Mundane Joe

Mundane Joe was, as you might guess a pretty ordinary kind of guy. It was almost as if the nickname had forged out his destiny instead of just reflecting it. The epithet was first labelled on him as a young man at university. Along with a small number of fellow students, he'd been asked to participate in a research program to test the limits of the human mind and body. They were put through some pretty scouring tests, after which each had to find some creative way of describing how they'd felt under such extreme circumstances. The volume which arose out of the volunteers experiences made for some pretty arresting reading – with the exception, that is, of the contributions made by Mr. Joseph Sheperdson. It wasn't just his bland prose and his lack of any imaginative power. You just felt that whatever the circumstance, it was just a part of everyday life as far as Mr. Sheperdson was concerned. It was a reviewer of the book who coined the name Mundane Joe, and it stuck. It accompanied him for the rest of his life, never giving him a chance to break out of the mould, no matter how hard he didn't bother trying. So it was a pity that of all the earthlings who could have been picked for the trials, the lot fell on Mundane Joe.

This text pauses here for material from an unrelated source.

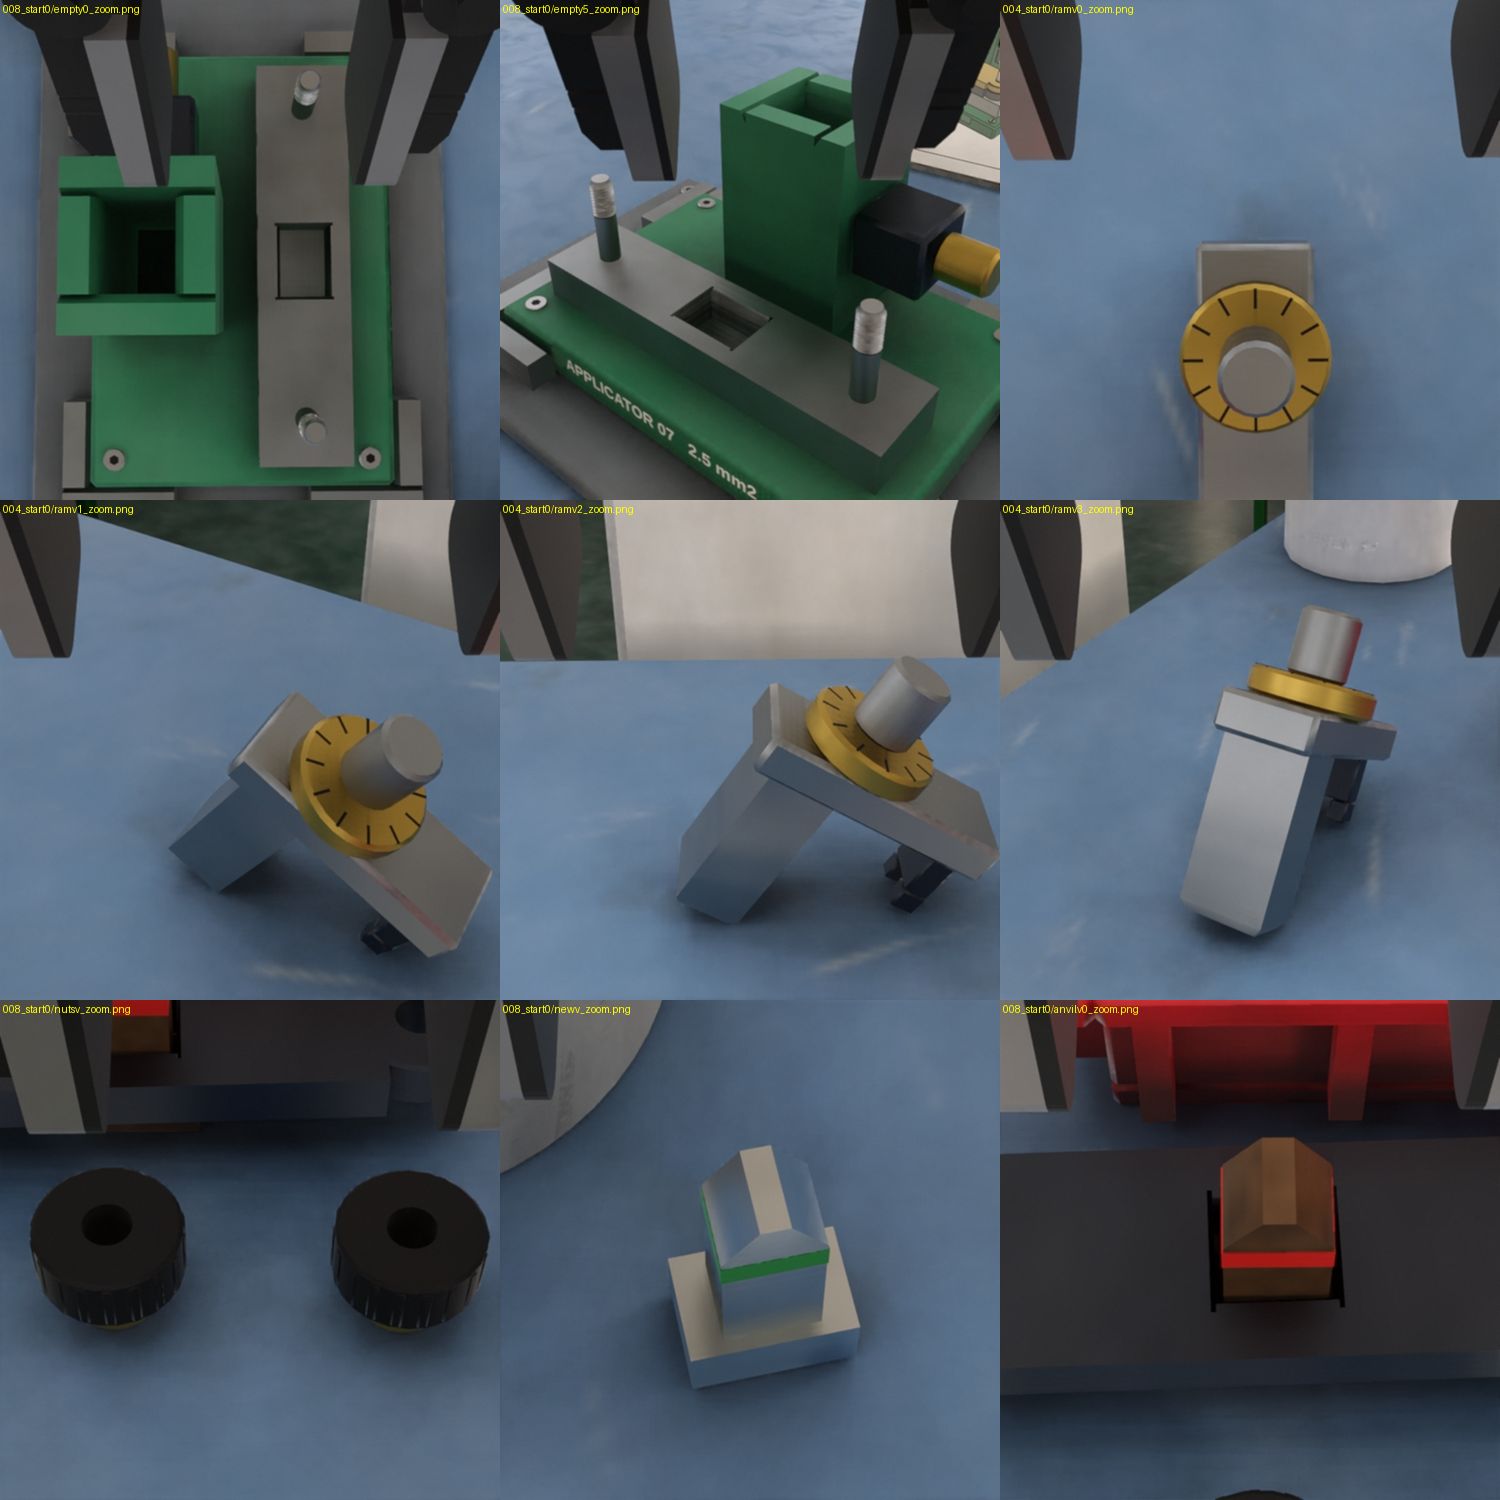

It was a frustrating time in the world of space travel. The Americans, having beaten the Russians to the moon, had great new ambitions. For the moment the technical means to put these into practice were missing. The Russians could provide a some of the expertise needed, but the age of glasnost and the thaw had not yet dawned. What neither Russians nor Americans could be aware of, was that far out into the universe another power was amassing the know-how needed to transcend worlds and send a manned mission to the earth. After several tests, the space authorities on UFOUNDLAND were preparing to send an advanced probe to our earth in order to examine life-conditions here. It had not been all plain sailing. The operation had been costly and the parliamentary review body had often put the squeeze on their financing; The space authority's chairman was still bore the bruises of many a parliamentary skirmish over much needed funds. But now they were on the point of launching a manned mission to the blue planet earth, as they called our habitat. All that was yet needed, was some inking as to how the bluelings lived, and whether they would prove friendly or hostile to visitors from outer space.

Pete Cardigan sat in his fourth flour office and poured of the millions of names on the various lists in front of him. He knew that the success or failure of his whole mission could depend on what he was about to do. He had to chose an blueling who provide them with a unique insight into the life and civilisation of the planet. He knew it had to be an intelligent person, open to new experiences and willing to undergo experience never before imagined. But how to find his man amongst the millions of bluelings on his list. He quickly whittled them down the numbers by only taking into consideration those who had been to university, obviously a venerated institute of learning on the planet. But this still left him with a painfully large number to chose from. It was then that he'd heard of the research project which had projected Joe Mundane into the limelight for such a brief period of his life. He had even obtained a review of the published volume, written by a fairly mediocre journalist who had not even taken the trouble to read the whole work. It was his conclusion which prompted Pete Cardigan to make his choice.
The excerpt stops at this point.